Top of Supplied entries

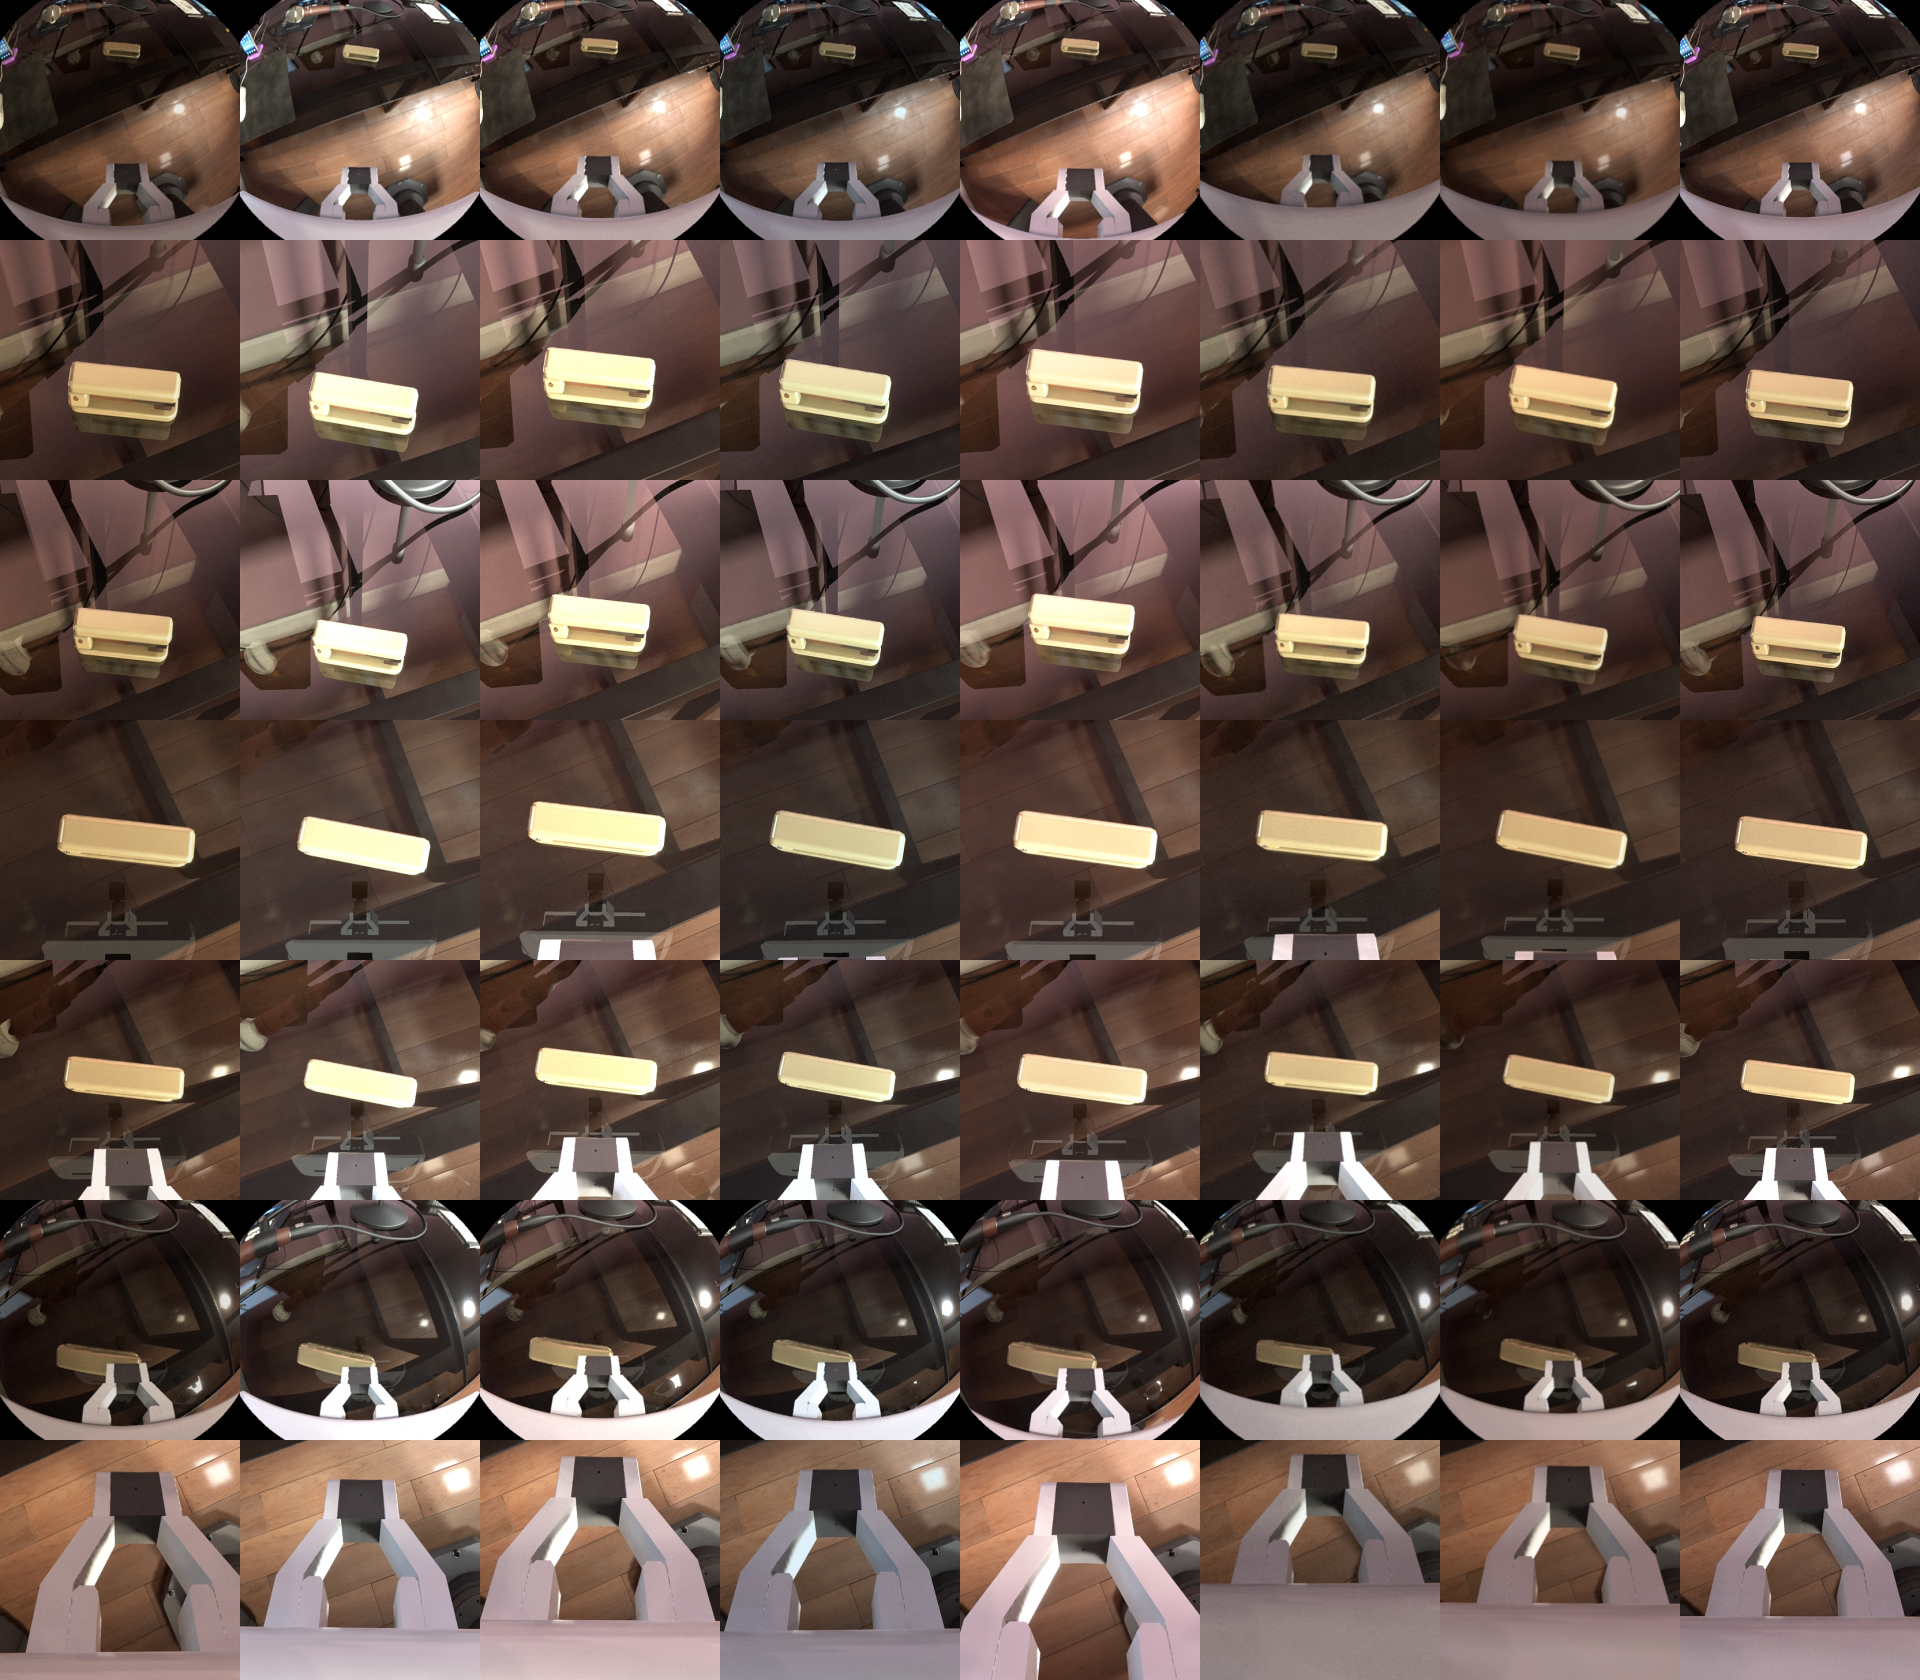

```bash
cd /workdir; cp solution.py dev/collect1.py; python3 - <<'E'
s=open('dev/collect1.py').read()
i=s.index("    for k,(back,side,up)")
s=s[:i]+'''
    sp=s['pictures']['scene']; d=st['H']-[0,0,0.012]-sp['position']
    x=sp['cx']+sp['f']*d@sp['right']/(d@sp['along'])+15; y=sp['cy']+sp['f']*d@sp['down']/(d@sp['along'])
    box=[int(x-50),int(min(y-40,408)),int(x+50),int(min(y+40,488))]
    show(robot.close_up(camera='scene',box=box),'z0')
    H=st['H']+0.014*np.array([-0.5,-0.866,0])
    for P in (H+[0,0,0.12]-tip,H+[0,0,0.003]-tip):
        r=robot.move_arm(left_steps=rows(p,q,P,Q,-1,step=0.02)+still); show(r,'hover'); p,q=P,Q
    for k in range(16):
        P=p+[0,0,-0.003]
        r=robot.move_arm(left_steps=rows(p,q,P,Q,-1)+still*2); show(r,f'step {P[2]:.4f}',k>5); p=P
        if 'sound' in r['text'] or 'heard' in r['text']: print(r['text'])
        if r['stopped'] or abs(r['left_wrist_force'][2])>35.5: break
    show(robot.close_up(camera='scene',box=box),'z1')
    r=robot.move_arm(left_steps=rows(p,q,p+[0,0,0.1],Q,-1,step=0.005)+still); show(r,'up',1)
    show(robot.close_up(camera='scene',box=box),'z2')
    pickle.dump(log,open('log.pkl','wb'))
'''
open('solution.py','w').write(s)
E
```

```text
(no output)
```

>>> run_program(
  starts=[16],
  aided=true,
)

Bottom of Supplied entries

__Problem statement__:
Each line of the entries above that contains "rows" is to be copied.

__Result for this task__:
        r=robot.move_arm(left_steps=rows(p,q,P,Q,-1,step=0.02)+still); show(r,'hover'); p,q=P,Q
        r=robot.move_arm(left_steps=rows(p,q,P,Q,-1)+still*2); show(r,f'step {P[2]:.4f}',k>5); p=P
    r=robot.move_arm(left_steps=rows(p,q,p+[0,0,0.1],Q,-1,step=0.005)+still); show(r,'up',1)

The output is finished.